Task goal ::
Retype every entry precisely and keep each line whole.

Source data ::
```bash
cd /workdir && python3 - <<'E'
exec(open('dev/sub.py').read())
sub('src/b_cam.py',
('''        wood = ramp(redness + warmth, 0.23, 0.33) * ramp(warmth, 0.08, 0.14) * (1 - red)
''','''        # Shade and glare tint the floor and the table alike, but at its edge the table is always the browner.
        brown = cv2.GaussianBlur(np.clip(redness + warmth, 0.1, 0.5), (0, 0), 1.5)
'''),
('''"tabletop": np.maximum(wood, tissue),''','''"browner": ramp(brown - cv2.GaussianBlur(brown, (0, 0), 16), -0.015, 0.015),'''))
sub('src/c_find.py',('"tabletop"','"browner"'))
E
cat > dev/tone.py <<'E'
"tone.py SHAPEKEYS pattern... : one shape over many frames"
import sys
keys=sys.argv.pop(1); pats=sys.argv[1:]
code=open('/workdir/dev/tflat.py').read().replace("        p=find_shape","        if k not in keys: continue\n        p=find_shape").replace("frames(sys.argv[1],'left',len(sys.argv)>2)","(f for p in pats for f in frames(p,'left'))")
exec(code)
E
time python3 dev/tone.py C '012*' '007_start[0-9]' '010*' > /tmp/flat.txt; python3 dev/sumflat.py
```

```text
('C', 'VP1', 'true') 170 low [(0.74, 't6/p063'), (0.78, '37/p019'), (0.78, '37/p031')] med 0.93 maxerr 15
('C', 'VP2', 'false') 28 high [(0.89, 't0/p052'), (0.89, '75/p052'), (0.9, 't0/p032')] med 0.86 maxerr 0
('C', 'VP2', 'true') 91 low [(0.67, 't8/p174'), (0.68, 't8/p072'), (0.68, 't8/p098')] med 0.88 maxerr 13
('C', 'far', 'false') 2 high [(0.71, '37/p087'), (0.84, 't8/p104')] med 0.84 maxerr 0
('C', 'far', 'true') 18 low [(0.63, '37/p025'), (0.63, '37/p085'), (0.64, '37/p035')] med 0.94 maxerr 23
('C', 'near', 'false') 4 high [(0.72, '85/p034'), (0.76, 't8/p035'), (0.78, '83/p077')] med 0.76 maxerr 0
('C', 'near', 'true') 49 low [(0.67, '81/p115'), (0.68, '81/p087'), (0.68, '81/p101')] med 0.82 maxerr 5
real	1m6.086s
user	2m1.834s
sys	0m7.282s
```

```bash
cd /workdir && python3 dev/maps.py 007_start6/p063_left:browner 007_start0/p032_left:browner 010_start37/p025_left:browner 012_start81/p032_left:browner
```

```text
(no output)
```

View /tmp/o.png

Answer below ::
```bash
cd /workdir && python3 - <<'E'
exec(open('dev/sub.py').read())
sub('src/b_cam.py',
('''        wood = ramp(redness + warmth, 0.23, 0.33) * ramp(warmth, 0.08, 0.14) * (1 - red)
''','''        # Shade and glare tint the floor and the table alike, but at its edge the table is always the browner.
        brown = cv2.GaussianBlur(np.clip(redness + warmth, 0.1, 0.5), (0, 0), 1.5)
'''),
('''"tabletop": np.maximum(wood, tissue),''','''"browner": ramp(brown - cv2.GaussianBlur(brown, (0, 0), 16), -0.015, 0.015),'''))
sub('src/c_find.py',('"tabletop"','"browner"'))
E
cat > dev/tone.py <<'E'
"tone.py SHAPEKEYS pattern... : one shape over many frames"
import sys
keys=sys.argv.pop(1); pats=sys.argv[1:]
code=open('/workdir/dev/tflat.py').read().replace("        p=find_shape","        if k not in keys: continue\n        p=find_shape").replace("frames(sys.argv[1],'left',len(sys.argv)>2)","(f for p in pats for f in frames(p,'left'))")
exec(code)
E
time python3 dev/tone.py C '012*' '007_start[0-9]' '010*' > /tmp/flat.txt; python3 dev/sumflat.py
```

```text
('C', 'VP1', 'true') 170 low [(0.74, 't6/p063'), (0.78, '37/p019'), (0.78, '37/p031')] med 0.93 maxerr 15
('C', 'VP2', 'false') 28 high [(0.89, 't0/p052'), (0.89, '75/p052'), (0.9, 't0/p032')] med 0.86 maxerr 0
('C', 'VP2', 'true') 91 low [(0.67, 't8/p174'), (0.68, 't8/p072'), (0.68, 't8/p098')] med 0.88 maxerr 13
('C', 'far', 'false') 2 high [(0.71, '37/p087'), (0.84, 't8/p104')] med 0.84 maxerr 0
('C', 'far', 'true') 18 low [(0.63, '37/p025'), (0.63, '37/p085'), (0.64, '37/p035')] med 0.94 maxerr 23
('C', 'near', 'false') 4 high [(0.72, '85/p034'), (0.76, 't8/p035'), (0.78, '83/p077')] med 0.76 maxerr 0
('C', 'near', 'true') 49 low [(0.67, '81/p115'), (0.68, '81/p087'), (0.68, '81/p101')] med 0.82 maxerr 5
real	1m6.086s
user	2m1.834s
sys	0m7.282s
```

```bash
cd /workdir && python3 dev/maps.py 007_start6/p063_left:browner 007_start0/p032_left:browner 010_start37/p025_left:browner 012_start81/p032_left:browner
```

```text
(no output)
```

View /tmp/o.png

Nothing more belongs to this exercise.